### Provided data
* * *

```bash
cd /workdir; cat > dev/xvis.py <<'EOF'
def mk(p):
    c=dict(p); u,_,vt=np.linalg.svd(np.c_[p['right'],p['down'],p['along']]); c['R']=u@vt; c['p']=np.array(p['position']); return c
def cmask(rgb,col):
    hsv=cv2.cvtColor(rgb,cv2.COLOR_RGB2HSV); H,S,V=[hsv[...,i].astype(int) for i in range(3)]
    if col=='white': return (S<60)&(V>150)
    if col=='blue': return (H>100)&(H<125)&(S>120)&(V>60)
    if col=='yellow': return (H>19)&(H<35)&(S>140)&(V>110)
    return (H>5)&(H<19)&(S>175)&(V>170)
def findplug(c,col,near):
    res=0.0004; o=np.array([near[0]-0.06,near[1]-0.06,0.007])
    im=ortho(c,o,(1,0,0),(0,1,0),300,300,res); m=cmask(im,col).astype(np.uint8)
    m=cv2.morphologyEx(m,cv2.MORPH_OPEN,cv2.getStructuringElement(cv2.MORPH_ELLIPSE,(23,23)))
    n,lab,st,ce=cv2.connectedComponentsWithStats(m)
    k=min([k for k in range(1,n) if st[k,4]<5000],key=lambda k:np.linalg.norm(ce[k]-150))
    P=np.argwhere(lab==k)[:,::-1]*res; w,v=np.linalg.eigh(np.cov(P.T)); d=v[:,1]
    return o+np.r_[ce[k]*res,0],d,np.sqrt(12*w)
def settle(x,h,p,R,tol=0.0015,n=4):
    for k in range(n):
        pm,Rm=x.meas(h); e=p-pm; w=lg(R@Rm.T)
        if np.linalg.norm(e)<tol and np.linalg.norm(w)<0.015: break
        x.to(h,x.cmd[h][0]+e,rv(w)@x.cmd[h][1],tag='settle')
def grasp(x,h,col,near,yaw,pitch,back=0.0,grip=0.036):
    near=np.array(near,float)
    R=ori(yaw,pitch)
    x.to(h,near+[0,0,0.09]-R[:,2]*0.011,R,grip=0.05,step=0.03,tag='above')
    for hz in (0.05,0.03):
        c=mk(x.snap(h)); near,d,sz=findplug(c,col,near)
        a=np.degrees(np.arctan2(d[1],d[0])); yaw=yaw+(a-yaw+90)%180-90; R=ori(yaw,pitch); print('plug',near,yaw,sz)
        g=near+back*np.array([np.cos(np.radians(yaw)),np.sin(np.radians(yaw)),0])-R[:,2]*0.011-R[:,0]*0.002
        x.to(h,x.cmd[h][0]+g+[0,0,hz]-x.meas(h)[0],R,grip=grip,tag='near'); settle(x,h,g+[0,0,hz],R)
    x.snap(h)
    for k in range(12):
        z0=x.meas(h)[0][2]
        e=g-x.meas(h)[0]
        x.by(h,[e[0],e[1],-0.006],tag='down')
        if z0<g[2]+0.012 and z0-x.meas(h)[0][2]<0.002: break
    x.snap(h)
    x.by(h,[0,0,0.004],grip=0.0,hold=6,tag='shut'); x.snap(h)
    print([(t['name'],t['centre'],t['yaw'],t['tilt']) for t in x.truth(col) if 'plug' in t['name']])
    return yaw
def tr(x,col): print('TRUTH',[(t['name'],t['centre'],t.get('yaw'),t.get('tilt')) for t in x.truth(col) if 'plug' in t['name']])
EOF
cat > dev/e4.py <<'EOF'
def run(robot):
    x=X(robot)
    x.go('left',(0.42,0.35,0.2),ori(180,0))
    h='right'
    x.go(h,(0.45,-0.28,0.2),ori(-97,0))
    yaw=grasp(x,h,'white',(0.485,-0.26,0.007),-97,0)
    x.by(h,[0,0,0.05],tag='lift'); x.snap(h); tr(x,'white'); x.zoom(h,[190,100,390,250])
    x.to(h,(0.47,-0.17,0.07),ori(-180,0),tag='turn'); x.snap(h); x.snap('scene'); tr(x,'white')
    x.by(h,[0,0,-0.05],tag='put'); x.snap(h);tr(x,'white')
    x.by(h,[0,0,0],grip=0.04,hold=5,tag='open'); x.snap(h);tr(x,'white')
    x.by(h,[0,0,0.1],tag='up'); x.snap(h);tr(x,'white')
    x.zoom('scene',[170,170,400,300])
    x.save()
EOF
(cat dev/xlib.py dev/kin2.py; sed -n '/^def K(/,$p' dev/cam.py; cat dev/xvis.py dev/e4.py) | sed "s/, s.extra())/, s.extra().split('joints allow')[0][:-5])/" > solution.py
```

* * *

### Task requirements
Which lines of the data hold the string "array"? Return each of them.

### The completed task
    c=dict(p); u,_,vt=np.linalg.svd(np.c_[p['right'],p['down'],p['along']]); c['R']=u@vt; c['p']=np.array(p['position']); return c
    res=0.0004; o=np.array([near[0]-0.06,near[1]-0.06,0.007])
    near=np.array(near,float)
        g=near+back*np.array([np.cos(np.radians(yaw)),np.sin(np.radians(yaw)),0])-R[:,2]*0.011-R[:,0]*0.002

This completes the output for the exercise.